Netgov.com joins e-fray

Netgov.com — an electronic government company created to help facilitate

greater interaction between citizens and their state and local governments — launched last week, joining a host of similar businesses in the increasingly

crowded e-government marketplace.

But what separates this company from its business-to-government counterparts

is that it's not proposing to create portals or dump loads of software on

agencies. Instead, Netgov.com aims to enhance municipalities' current online

capabilities and help them launch site-specific applications, said Bruce

Masterson, president and chief operating officer at Netgov.

"We want to work with local governments to brand solutions into their Web

sites," Masterson said. "We're really focused on cities and counties, with

some state plans, and we'll be making some announcements...about agreements

we've signed, and we have others in the works."

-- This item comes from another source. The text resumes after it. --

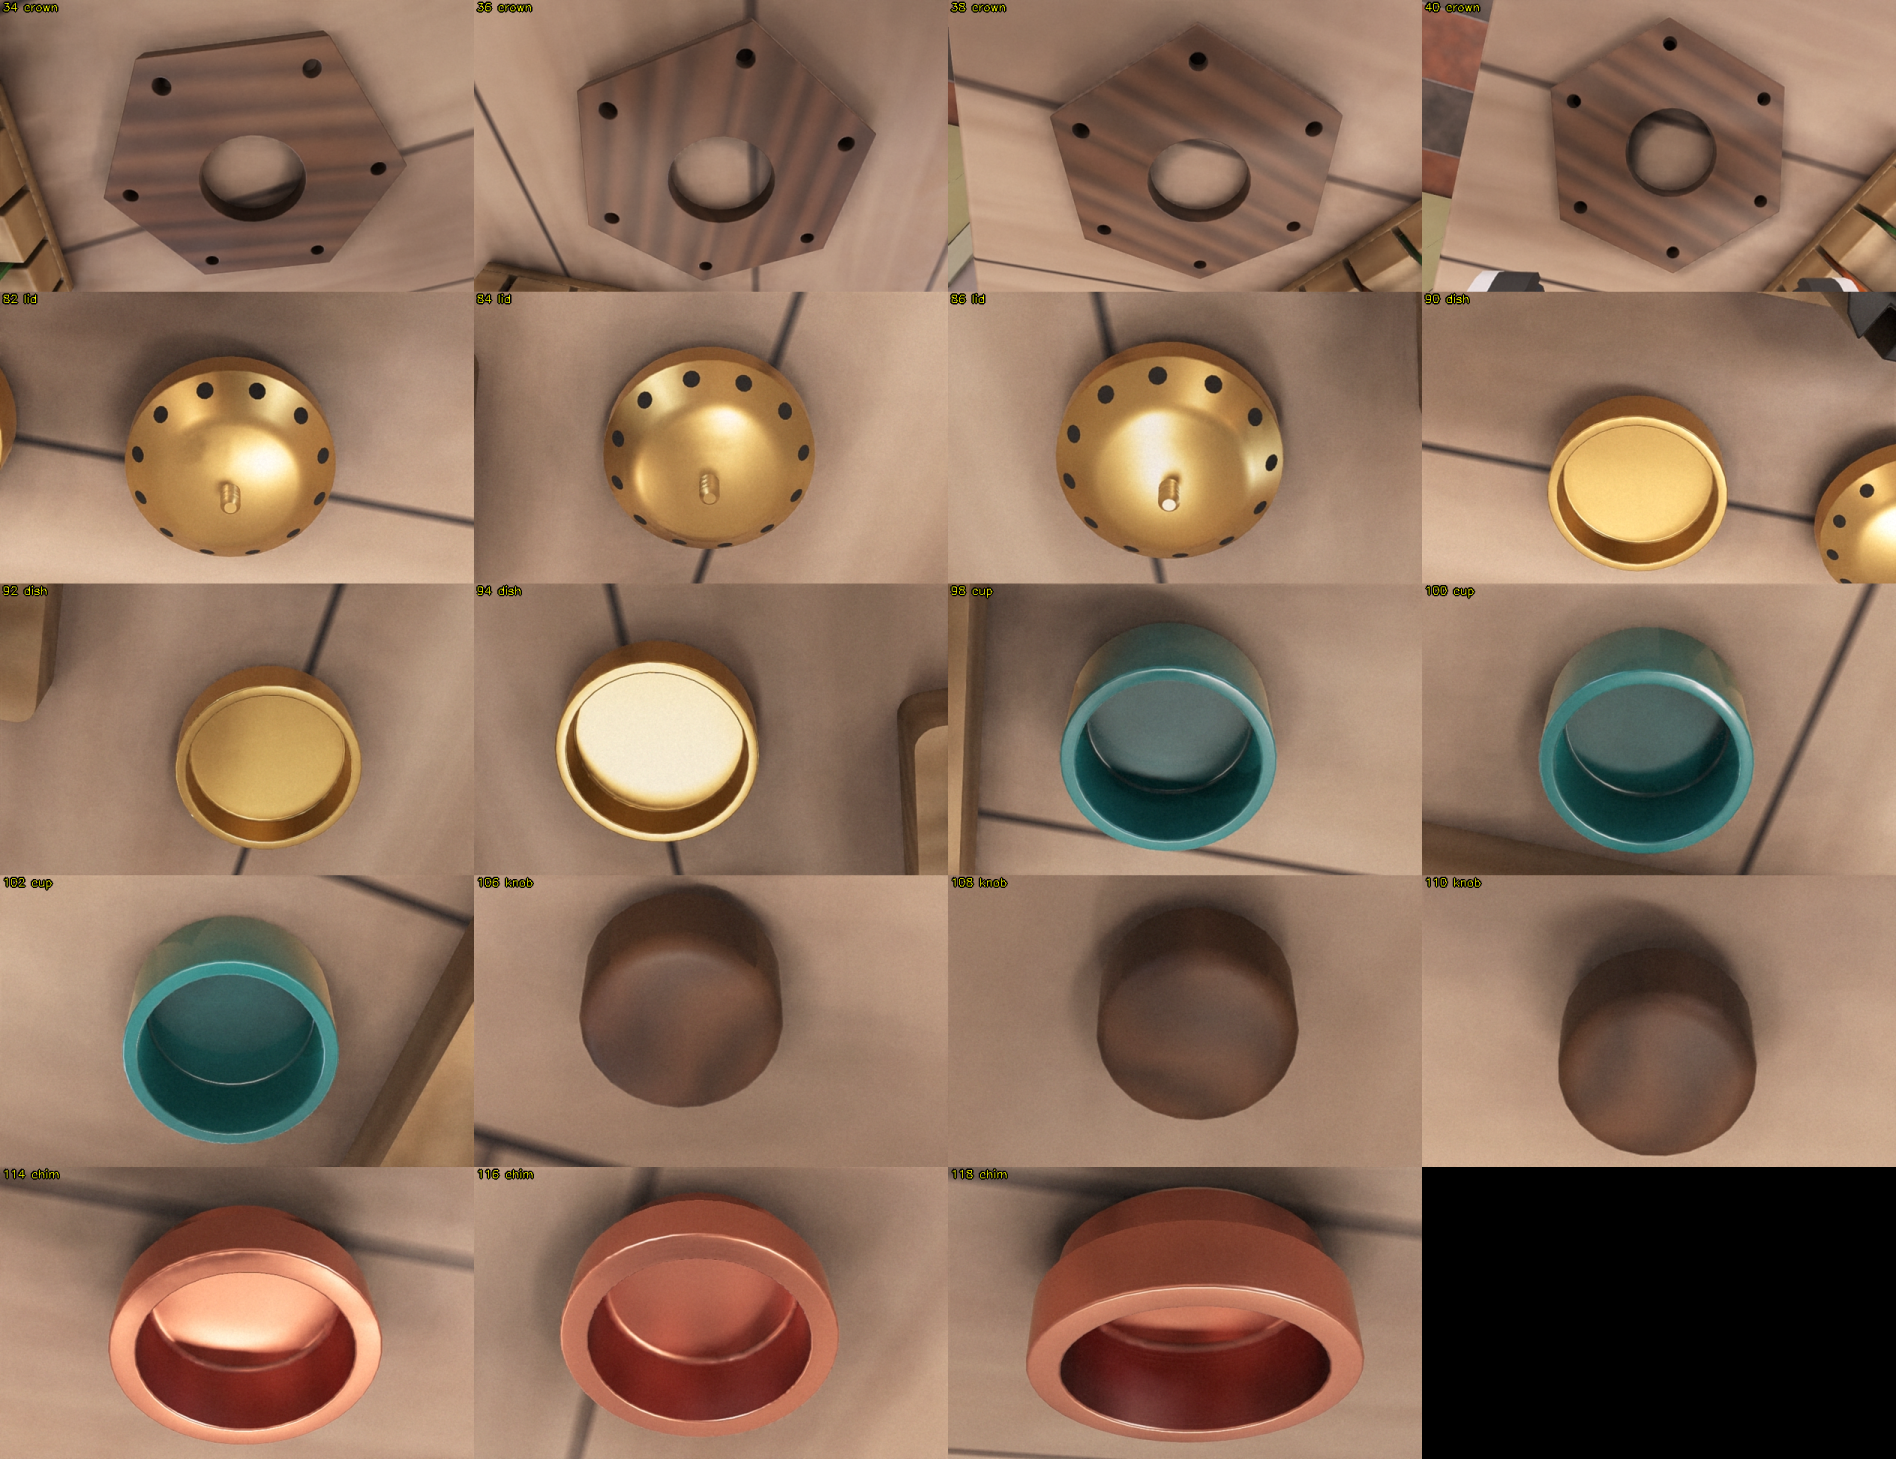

Stephen Goldsmith, the former mayor of Indianapolis, is chairman of

the Chicago-based company, and William Lederer, who created the multimillion-dollar

Art.com e-commerce site, is the vice-chairman.

Goldsmith gained wide recognition during his two terms as mayor during

the 1990s for outsourcing many government services. He established 170 separate

government functions and applied the "Yellow Pages" rule to each one: If

the government was in the same business as more than three private companies,

Goldsmith reasoned, the public sector was probably not doing it as well,

and therefore should outsource the business.

Netgov also announced the appointment of three former mayors to its

advisory board: Ed Rendell of Philadelphia, Kurt Schmoke of Baltimore and

Jerry Abramson of Louisville, Ky.

Netgov.com's city and county focus is based on its leaders' expertise in

those areas and the high number of transactions at the lower levels of government,

said Steve Waldon, chief technology officer at Netgov.com.

"We're a portal enabler for municipalities and are focused on those that

have high transaction rates between citizens and businesses and the government,"

Waldon said.

The company will make money though licensing fees, transaction fees

or convenience charges paid either by the governments or the constituents — or a combination of those options.